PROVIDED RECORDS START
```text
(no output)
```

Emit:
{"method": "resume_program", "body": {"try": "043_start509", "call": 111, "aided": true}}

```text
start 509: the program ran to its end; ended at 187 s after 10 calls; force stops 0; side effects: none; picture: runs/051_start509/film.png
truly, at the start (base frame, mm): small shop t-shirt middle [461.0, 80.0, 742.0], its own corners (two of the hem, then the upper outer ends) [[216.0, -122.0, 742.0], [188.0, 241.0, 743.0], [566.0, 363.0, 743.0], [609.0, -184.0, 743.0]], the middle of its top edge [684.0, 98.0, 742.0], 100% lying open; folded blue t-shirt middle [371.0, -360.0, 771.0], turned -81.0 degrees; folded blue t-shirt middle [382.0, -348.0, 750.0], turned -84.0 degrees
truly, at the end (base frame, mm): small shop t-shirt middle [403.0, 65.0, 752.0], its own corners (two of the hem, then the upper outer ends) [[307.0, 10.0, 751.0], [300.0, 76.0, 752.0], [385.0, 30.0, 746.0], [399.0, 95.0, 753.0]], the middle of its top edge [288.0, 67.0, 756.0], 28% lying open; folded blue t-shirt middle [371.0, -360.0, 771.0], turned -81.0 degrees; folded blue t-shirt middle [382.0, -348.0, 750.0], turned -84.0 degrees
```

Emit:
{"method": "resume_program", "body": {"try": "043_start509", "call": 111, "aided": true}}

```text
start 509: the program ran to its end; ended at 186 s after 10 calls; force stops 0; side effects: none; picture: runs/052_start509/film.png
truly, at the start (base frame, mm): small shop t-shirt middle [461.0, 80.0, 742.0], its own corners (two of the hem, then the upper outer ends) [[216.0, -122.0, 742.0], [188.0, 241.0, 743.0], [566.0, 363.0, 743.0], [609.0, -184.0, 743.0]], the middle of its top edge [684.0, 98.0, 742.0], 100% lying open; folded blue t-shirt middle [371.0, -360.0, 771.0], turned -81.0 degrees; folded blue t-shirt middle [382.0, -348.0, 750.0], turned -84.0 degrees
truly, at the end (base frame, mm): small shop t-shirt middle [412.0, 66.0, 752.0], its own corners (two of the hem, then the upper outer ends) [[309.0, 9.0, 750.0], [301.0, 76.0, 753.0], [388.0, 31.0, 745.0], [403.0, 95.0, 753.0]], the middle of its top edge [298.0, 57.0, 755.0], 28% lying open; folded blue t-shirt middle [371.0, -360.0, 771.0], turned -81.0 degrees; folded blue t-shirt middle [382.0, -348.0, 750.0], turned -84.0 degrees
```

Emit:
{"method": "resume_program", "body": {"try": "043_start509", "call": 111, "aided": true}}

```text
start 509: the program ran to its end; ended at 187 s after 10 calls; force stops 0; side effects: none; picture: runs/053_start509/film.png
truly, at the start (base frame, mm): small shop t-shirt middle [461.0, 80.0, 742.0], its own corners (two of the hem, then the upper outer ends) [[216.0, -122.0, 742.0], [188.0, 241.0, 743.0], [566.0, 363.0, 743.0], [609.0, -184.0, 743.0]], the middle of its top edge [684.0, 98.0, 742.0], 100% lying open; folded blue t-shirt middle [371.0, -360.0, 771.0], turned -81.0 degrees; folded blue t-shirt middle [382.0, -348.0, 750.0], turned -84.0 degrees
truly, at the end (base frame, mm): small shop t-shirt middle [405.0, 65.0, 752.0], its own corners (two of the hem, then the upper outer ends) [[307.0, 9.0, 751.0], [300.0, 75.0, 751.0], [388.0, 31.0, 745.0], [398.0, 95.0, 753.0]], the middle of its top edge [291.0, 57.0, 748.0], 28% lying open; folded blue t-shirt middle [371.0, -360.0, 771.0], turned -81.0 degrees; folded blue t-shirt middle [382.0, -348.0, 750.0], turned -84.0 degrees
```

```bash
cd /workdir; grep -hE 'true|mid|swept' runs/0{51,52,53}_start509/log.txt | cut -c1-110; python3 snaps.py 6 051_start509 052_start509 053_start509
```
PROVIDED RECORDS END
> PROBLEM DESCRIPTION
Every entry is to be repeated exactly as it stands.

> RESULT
```text
(no output)
```

Emit:
{"method": "resume_program", "body": {"try": "043_start509", "call": 111, "aided": true}}

```text
start 509: the program ran to its end; ended at 187 s after 10 calls; force stops 0; side effects: none; picture: runs/051_start509/film.png
truly, at the start (base frame, mm): small shop t-shirt middle [461.0, 80.0, 742.0], its own corners (two of the hem, then the upper outer ends) [[216.0, -122.0, 742.0], [188.0, 241.0, 743.0], [566.0, 363.0, 743.0], [609.0, -184.0, 743.0]], the middle of its top edge [684.0, 98.0, 742.0], 100% lying open; folded blue t-shirt middle [371.0, -360.0, 771.0], turned -81.0 degrees; folded blue t-shirt middle [382.0, -348.0, 750.0], turned -84.0 degrees
truly, at the end (base frame, mm): small shop t-shirt middle [403.0, 65.0, 752.0], its own corners (two of the hem, then the upper outer ends) [[307.0, 10.0, 751.0], [300.0, 76.0, 752.0], [385.0, 30.0, 746.0], [399.0, 95.0, 753.0]], the middle of its top edge [288.0, 67.0, 756.0], 28% lying open; folded blue t-shirt middle [371.0, -360.0, 771.0], turned -81.0 degrees; folded blue t-shirt middle [382.0, -348.0, 750.0], turned -84.0 degrees
```

Emit:
{"method": "resume_program", "body": {"try": "043_start509", "call": 111, "aided": true}}

```text
start 509: the program ran to its end; ended at 186 s after 10 calls; force stops 0; side effects: none; picture: runs/052_start509/film.png
truly, at the start (base frame, mm): small shop t-shirt middle [461.0, 80.0, 742.0], its own corners (two of the hem, then the upper outer ends) [[216.0, -122.0, 742.0], [188.0, 241.0, 743.0], [566.0, 363.0, 743.0], [609.0, -184.0, 743.0]], the middle of its top edge [684.0, 98.0, 742.0], 100% lying open; folded blue t-shirt middle [371.0, -360.0, 771.0], turned -81.0 degrees; folded blue t-shirt middle [382.0, -348.0, 750.0], turned -84.0 degrees
truly, at the end (base frame, mm): small shop t-shirt middle [412.0, 66.0, 752.0], its own corners (two of the hem, then the upper outer ends) [[309.0, 9.0, 750.0], [301.0, 76.0, 753.0], [388.0, 31.0, 745.0], [403.0, 95.0, 753.0]], the middle of its top edge [298.0, 57.0, 755.0], 28% lying open; folded blue t-shirt middle [371.0, -360.0, 771.0], turned -81.0 degrees; folded blue t-shirt middle [382.0, -348.0, 750.0], turned -84.0 degrees
```

Emit:
{"method": "resume_program", "body": {"try": "043_start509", "call": 111, "aided": true}}

```text
start 509: the program ran to its end; ended at 187 s after 10 calls; force stops 0; side effects: none; picture: runs/053_start509/film.png
truly, at the start (base frame, mm): small shop t-shirt middle [461.0, 80.0, 742.0], its own corners (two of the hem, then the upper outer ends) [[216.0, -122.0, 742.0], [188.0, 241.0, 743.0], [566.0, 363.0, 743.0], [609.0, -184.0, 743.0]], the middle of its top edge [684.0, 98.0, 742.0], 100% lying open; folded blue t-shirt middle [371.0, -360.0, 771.0], turned -81.0 degrees; folded blue t-shirt middle [382.0, -348.0, 750.0], turned -84.0 degrees
truly, at the end (base frame, mm): small shop t-shirt middle [405.0, 65.0, 752.0], its own corners (two of the hem, then the upper outer ends) [[307.0, 9.0, 751.0], [300.0, 75.0, 751.0], [388.0, 31.0, 745.0], [398.0, 95.0, 753.0]], the middle of its top edge [291.0, 57.0, 748.0], 28% lying open; folded blue t-shirt middle [371.0, -360.0, 771.0], turned -81.0 degrees; folded blue t-shirt middle [382.0, -348.0, 750.0], turned -84.0 degrees
```

```bash
cd /workdir; grep -hE 'true|mid|swept' runs/0{51,52,53}_start509/log.txt | cut -c1-110; python3 snaps.py 6 051_start509 052_start509 053_start509
```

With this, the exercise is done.